First noticed by AviationWeek's Steve Trimble, a photo from the Association of the United States Army's 2019 Annual Meeting in Washington, D.C., Oct. 14, 2019 appears to show McCarthy handling briefing slides titled “Vintage Racer – Loitering Weapon System (LWS) Overview.”

The documents don't reveal much about what, exactly, Vintage Racer is, but six main bullet points are visible on one of the slides: “Hypersonic Ingress,” “Survivable,” “Time Over Target,” “Multi-role,” “Modular payload,” and “Cost Imposition Strategy.” 

Army photo

Based on these bullet points, it's safe to assume that Vintage Racer likely represents a weapons system in which a hypersonic projectile delivers a payload of multi-role loitering aerial systems that, once released, use their own sensors lock on to targets and deliver a payload with precision.

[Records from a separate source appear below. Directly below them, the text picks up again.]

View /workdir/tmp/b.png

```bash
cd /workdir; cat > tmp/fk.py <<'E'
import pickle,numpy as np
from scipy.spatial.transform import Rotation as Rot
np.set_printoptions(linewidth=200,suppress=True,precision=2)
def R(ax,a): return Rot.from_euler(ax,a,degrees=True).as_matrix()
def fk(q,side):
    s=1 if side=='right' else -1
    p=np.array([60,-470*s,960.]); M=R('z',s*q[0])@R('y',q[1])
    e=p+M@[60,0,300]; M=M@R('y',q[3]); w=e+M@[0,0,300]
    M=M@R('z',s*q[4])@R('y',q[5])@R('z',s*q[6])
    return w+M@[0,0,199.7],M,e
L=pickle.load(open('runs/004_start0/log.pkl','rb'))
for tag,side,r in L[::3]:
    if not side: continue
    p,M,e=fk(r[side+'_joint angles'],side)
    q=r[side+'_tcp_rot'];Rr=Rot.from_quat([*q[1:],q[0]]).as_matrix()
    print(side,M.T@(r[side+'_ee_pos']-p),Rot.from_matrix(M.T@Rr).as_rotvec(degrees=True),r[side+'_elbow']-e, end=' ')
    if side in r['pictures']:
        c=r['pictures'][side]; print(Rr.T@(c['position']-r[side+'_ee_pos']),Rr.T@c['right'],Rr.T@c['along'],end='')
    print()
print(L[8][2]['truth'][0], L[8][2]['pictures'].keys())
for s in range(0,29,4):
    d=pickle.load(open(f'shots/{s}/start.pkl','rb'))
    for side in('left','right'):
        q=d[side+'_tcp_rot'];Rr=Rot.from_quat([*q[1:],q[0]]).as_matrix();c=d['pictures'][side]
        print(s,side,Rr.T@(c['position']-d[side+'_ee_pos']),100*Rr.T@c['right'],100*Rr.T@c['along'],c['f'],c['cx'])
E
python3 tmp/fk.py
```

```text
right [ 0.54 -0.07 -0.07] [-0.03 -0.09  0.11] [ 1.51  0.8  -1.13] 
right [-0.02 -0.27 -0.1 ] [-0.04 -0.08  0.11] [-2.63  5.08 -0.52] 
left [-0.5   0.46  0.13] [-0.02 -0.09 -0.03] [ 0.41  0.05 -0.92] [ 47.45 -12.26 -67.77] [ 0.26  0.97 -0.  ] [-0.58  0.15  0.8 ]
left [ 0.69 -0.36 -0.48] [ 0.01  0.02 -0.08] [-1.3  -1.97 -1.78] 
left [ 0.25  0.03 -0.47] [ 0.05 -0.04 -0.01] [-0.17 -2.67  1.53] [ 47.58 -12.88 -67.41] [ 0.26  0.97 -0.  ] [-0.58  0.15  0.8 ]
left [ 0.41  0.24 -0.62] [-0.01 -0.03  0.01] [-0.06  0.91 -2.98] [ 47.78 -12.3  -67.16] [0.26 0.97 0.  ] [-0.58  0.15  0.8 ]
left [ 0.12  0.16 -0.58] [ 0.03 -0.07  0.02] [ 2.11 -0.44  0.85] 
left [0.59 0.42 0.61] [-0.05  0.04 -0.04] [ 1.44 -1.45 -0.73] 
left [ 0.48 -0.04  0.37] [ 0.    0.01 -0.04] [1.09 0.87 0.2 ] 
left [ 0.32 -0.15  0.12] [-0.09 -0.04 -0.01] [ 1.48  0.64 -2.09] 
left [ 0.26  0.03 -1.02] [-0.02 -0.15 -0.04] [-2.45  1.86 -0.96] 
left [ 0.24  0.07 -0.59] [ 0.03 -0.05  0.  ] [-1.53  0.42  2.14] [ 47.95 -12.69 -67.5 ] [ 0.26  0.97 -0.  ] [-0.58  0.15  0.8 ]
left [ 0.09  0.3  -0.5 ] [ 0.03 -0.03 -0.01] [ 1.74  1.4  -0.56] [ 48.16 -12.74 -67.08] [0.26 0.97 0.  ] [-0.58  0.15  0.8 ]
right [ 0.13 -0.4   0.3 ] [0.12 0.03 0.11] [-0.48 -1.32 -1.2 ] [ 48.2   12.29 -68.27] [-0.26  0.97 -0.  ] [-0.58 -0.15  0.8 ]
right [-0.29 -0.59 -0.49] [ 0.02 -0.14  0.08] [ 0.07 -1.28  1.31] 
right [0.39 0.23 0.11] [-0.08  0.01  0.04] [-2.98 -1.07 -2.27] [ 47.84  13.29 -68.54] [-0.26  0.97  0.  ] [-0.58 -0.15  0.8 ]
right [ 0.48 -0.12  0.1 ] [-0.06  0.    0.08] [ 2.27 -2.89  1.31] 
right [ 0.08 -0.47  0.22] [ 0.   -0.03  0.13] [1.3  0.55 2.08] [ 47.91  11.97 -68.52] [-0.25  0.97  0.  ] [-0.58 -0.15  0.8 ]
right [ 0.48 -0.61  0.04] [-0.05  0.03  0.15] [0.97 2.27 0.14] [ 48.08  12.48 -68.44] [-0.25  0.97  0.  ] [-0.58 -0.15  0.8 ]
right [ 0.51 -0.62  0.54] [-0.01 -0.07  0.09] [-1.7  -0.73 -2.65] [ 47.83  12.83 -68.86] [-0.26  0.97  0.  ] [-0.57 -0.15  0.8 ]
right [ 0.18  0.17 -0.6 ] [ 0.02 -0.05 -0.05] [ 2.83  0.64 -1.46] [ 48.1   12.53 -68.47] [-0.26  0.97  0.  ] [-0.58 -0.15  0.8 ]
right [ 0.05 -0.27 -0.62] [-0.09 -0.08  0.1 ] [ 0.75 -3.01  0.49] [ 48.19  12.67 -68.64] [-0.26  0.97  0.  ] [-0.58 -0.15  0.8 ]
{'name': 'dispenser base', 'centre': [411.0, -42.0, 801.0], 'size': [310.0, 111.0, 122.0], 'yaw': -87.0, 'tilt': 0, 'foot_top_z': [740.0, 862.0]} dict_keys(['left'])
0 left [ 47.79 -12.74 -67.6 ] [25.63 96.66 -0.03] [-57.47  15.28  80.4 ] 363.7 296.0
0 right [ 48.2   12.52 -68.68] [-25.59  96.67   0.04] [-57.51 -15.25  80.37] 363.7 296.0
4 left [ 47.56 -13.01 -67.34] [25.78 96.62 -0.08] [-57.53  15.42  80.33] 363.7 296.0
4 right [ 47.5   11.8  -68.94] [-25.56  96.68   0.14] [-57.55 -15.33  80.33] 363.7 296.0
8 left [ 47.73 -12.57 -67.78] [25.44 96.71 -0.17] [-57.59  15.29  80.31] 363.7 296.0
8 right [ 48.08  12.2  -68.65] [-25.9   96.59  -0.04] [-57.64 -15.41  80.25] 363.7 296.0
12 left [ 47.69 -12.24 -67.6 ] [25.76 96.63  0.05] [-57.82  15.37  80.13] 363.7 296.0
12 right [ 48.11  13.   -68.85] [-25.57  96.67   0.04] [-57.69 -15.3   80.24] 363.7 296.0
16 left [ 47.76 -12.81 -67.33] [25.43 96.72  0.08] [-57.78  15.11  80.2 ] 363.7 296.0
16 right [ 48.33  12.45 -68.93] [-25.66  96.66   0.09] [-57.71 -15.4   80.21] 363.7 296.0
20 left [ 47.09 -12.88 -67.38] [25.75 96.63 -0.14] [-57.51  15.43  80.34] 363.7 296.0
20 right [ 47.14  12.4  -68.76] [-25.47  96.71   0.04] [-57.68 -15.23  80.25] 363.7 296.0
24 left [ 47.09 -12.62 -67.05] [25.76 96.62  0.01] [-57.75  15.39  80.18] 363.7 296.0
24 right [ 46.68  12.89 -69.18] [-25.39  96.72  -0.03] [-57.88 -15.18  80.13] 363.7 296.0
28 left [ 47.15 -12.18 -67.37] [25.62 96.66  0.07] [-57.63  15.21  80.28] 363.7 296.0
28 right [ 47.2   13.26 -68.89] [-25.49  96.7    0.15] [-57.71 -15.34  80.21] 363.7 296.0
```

In other words, it's a very fast missile that can avoid enemy air defenses and then throw a bunch of smaller precision-guided munitions at the enemy.

Trimble reports that, according to a Russian military expert, the concept has been discussed within the hypersonic weapons community as a potential solution to targeting road-mobile intercontinental ballistic missile launchers and other “elusive” targets.

According to Trimble, these briefing slides appear to represent the first public discussion of Vintage Racer, a program that does not appear in the Army's research, development, test and evaluation budget requests for fiscal year 2021.

Vintage Racer does, in fact, appear in a single slide in the Pentagon's fiscal year 2021 defense-wide RDT&E justification book that states the project had “matured an advanced capability to prosecute targets of interest” in previous years. 

“The project successfully validated aerodynamic design with wind tunnel testing and integrated a guidance subsystem for targeted kinetic effects before culminating in a FY 2019 flight test,” according to the slide. “Documentation and prototype technologies transitioned to the U.S. Army for additional development and follow-on acquisition activities.”